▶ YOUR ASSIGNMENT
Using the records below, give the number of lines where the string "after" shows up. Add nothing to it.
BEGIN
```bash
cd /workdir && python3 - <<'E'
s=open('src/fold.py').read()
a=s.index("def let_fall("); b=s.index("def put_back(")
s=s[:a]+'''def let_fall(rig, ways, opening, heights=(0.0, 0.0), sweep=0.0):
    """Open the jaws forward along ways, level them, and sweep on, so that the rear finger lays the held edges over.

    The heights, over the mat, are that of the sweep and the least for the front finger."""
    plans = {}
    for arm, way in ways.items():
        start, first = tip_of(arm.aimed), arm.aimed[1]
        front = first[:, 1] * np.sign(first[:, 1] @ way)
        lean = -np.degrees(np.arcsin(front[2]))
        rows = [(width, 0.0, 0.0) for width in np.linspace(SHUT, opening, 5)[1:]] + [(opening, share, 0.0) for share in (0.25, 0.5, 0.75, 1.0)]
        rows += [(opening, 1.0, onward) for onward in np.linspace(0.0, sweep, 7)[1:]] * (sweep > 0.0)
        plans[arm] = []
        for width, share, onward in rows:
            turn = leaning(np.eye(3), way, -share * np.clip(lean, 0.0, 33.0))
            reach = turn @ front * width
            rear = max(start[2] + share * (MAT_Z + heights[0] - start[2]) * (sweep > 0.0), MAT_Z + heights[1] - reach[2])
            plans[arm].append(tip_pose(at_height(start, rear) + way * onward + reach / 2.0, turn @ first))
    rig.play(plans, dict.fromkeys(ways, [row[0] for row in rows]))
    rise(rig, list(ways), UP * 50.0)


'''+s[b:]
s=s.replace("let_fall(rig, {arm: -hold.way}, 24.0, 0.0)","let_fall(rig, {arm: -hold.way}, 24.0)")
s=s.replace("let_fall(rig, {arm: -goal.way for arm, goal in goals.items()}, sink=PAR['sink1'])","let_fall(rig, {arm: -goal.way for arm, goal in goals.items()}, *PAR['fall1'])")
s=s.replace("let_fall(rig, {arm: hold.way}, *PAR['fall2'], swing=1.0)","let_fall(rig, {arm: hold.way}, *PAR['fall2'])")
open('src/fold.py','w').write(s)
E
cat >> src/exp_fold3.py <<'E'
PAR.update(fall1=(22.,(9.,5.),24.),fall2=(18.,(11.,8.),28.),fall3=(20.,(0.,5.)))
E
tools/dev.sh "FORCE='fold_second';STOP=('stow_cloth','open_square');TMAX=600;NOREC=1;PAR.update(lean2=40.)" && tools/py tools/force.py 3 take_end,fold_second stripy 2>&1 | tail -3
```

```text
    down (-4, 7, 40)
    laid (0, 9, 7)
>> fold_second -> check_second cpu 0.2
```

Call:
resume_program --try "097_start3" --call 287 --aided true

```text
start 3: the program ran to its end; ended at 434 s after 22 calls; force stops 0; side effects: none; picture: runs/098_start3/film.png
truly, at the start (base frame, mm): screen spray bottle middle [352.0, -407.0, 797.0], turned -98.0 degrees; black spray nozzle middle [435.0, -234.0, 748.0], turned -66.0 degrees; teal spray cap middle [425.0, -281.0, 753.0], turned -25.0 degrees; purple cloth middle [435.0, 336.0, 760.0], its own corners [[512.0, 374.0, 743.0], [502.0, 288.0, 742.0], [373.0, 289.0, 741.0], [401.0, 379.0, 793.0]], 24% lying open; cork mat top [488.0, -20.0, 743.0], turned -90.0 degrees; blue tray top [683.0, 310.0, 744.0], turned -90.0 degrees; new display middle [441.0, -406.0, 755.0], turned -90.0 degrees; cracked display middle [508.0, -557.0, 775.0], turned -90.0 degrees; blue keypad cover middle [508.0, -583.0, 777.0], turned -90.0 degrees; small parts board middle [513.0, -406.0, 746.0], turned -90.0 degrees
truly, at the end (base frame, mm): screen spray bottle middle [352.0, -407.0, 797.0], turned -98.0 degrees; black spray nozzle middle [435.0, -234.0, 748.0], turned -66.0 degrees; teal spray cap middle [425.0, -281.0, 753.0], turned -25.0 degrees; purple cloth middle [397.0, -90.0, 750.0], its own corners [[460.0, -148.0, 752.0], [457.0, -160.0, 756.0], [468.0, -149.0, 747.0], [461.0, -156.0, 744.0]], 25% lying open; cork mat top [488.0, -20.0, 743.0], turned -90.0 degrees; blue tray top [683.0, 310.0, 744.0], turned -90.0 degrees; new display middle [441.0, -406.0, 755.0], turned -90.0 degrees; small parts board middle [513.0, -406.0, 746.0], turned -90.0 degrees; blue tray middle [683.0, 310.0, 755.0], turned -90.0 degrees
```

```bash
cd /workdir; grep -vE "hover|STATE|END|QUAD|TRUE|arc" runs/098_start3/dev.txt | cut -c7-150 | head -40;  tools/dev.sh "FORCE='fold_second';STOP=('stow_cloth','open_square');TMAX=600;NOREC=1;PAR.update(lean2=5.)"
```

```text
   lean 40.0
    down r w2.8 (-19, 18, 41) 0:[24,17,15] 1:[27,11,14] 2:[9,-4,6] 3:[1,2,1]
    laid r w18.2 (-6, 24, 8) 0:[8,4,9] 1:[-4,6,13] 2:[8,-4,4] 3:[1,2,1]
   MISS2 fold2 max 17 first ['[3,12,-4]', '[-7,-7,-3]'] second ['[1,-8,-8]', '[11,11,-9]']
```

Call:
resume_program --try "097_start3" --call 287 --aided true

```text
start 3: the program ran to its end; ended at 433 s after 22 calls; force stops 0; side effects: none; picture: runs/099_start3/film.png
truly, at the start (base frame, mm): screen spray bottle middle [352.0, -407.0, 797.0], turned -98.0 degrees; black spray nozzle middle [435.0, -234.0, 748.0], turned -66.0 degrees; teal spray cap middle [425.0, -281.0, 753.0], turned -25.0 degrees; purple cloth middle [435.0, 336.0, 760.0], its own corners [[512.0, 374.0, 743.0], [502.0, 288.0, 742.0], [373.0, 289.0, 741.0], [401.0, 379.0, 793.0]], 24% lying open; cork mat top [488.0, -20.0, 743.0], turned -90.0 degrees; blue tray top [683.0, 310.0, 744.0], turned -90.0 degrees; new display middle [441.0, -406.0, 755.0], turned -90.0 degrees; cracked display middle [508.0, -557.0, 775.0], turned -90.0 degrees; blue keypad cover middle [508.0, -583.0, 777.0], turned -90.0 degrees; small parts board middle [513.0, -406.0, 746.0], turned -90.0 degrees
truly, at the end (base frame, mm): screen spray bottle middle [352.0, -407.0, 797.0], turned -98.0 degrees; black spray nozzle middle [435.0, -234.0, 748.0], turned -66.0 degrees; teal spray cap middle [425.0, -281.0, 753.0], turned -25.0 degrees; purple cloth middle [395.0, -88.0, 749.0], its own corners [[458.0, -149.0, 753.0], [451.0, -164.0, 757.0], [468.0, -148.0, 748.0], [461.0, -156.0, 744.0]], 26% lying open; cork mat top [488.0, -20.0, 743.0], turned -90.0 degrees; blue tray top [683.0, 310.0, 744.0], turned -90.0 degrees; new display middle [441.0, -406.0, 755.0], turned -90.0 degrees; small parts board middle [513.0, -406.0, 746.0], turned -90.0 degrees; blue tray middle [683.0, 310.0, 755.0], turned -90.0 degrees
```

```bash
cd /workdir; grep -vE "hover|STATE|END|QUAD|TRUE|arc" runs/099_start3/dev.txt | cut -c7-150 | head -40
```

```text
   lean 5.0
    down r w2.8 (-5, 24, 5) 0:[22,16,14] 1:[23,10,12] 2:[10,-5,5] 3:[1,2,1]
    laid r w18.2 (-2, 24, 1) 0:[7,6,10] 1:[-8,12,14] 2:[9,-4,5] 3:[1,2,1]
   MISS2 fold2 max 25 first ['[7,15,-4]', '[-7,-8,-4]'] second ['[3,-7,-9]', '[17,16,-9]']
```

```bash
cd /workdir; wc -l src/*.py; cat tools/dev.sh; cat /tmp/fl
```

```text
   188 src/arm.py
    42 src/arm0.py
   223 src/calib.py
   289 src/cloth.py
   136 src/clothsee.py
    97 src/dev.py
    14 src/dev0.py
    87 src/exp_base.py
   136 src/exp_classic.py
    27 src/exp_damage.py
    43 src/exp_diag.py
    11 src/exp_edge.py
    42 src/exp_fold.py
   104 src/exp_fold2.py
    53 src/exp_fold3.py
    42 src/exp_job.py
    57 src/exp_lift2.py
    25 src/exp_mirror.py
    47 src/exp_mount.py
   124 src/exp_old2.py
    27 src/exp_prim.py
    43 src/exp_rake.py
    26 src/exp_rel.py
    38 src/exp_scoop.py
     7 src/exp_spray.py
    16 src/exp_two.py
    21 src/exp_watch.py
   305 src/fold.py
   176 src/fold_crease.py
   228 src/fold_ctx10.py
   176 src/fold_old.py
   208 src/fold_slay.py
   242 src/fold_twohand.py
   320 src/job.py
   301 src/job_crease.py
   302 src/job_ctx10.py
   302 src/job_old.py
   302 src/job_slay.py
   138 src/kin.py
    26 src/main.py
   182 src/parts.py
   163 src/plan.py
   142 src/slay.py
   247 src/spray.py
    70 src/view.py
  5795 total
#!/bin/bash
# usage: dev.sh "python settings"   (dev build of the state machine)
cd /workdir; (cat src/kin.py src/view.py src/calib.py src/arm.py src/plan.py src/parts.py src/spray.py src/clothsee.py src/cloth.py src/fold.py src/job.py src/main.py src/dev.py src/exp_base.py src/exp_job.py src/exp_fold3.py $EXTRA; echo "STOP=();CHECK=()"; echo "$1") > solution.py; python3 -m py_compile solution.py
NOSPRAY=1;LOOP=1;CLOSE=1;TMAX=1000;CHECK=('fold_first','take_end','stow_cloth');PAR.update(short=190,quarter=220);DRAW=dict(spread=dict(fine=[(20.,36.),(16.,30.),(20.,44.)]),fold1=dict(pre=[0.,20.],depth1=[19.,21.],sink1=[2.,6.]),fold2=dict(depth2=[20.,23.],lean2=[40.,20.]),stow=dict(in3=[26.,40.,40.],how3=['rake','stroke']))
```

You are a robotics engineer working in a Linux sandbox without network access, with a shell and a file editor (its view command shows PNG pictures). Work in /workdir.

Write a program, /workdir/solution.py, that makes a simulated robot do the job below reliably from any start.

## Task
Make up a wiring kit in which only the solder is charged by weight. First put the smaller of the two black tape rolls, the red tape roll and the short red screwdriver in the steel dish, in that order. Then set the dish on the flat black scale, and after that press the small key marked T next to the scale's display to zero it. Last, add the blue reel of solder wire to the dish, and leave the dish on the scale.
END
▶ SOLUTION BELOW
3